Magazine Le Mensuel

Nº 3028 du vendredi 20 novembre 2015

Événement

De l’île de Ré au Liban. Le sel dans tous ses états

Noha Baz était au rendez-vous du Salon francophone de Beyrouth pour annoncer le gagnant du prix Zyriab et lui remettre le trophée. L’idée d’un prix littéraire récompensant un livre de gastronomie était essentielle pour une pédiatre qui a fait de la cuisine sa passion. Préparer les mets et rassembler des amis autour d’une table conviviale pour des moments d’échange est une tradition familiale pour Noha Baz qui a appris de sa mère la cuisine européenne, les recettes alépines de sa famille paternelle et qui maîtrise à merveille la table libanaise. Tout cela se ressent dans ce prix Zyriab.

 

Et le vainqueur est… Le sel de Ré, du marais à la table. Ouvrage magnifique de Stéphane Bahic pour les éditions du Contrepoint.

Livre de cuisine atypique et attrayant par la qualité de ses photographies aussi bien qu’alléchant par les recettes de grands chefs, mais aussi par l’attachement à l’être humain réalisé à travers des portraits des sauniers de l’île de Ré, réalisés en noir et blanc avec une perfection qui ne peut laisser indifférent. Ces hommes et femmes récoltent, depuis des générations, selon un savoir-faire si particulier, le sel, trésor caché de l’île de Ré. L’auteur Stephane Bahic entraîne son lecteur à la découverte des marais, du sel et des chefs qui subliment un condiment qui fait partie d’un patrimoine gastronomique maritime. Le sel de Ré fait rêver.

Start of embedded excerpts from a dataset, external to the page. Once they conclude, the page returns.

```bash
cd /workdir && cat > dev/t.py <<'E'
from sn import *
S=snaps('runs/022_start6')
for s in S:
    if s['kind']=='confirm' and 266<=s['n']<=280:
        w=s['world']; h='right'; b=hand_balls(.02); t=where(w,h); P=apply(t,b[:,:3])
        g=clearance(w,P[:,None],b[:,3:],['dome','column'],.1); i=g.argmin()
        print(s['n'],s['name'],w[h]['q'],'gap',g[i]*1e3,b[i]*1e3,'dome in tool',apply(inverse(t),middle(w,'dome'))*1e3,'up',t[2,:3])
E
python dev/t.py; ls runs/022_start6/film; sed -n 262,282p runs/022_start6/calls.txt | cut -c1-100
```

Et pourtant, bien que consommé tout le temps, on imagine mal, voire pas du tout, le travail qu’il demande d’assaisonner nos plats avec ces minuscules grains miroitants… de ces diamants comestibles.

«Le sel des marais salants accompagne toutes nos recettes de la mer. Il s’adapte à elles, il sait jouer de la discrétion, exhaler ses arômes à la dégustation, exploser en bouche en note de tête finale…», déclare l’auteur.

Photographe professionnel spécialisé dans le culinaire, mais aussi dans beaucoup d’autres domaines, Stéphane Bahic valorise ces petits grains cristallins et leur beauté, ainsi que les êtres humains qui leur sont attachés. «Il fallait se plonger dans le marais jusqu’au cou pour en extraire les rites qui y sont rattachés (le chariot en clôture de saison estivale) et laisser parler ces hommes et femmes de marais».

Stéphane Bahic, parti à leur rencontre, nous dévoile leurs secrets dans cet ouvrage qui en impose tant par son volume que par la beauté des photos qui y sont compilées illustrant les phrases.

Après l’histoire, place à la pratique avec les recettes de grands chefs! Elles puisent les saveurs emblématiques de l’île de Ré: la pomme de terre, les huîtres, les plantes sauvages des marais (obione, mauve sylvestre, asperge sauvage…).

L’éditeur, Mathieu Chévara, a représenté l’auteur à la remise des prix – tenue à Beyrouth au Salon du livre le 1er novembre 2015 – celui-ci ne pouvant se libérer de ses obligations parisiennes. Chévara déclare avoir eu beaucoup de plaisir à participer à la concrétisation de ce projet. «Stéphane, dit-il, avait déjà commencé la recherche quand il est venu nous voir pour nous parler de son idée. Des milliers de photos avaient déjà été prises. Il a fallu beaucoup de temps pour arriver à tout compiler et consulter pour en retenir le meilleur et mettre en place la trame du livre. Il a fallu plus de quatre ans pour que se concrétise le projet et pouvoir enfin trouver le livre à la devanture des libraires», confie-t-il.

Mais Le sel de Ré n’a pas été le seul ouvrage récompensé par le jury! Impossible pour lui de passer à côté des mots culinaires sublimés dans l’ouvrage Savourer la vie de Guy Savoy chez Flammarion qui a reçu le prix spécial du jury.

Le chef étoilé a décidé de rassembler et d’écrire ses souvenirs dans un livre, d’abord comme il l’explique dans la presse, pour une raison de circonstances! «Le transfert de mon restaurant à la Monnaie de Paris a été retardé de trois ans. J’ai donc voulu positiver pour gérer au mieux cette attente!». Mais aussi par désir de faire un point.

Noha Baz a insisté, à l’occasion de la remise des prix, que «le jury ne pouvait pas rester indifférent aux écrits de Guy Savoy, qui entremêlent avec magie les ingrédients de ses recettes».

La cuisine fait partie intégrante de la vie libanaise. Manger est un plaisir qui se partage en famille, entre amis. Récompenser un livre culinaire francophone dans le cadre du salon du livre qui se tient chaque année à Beyrouth était, il est vrai, une obligation culturelle!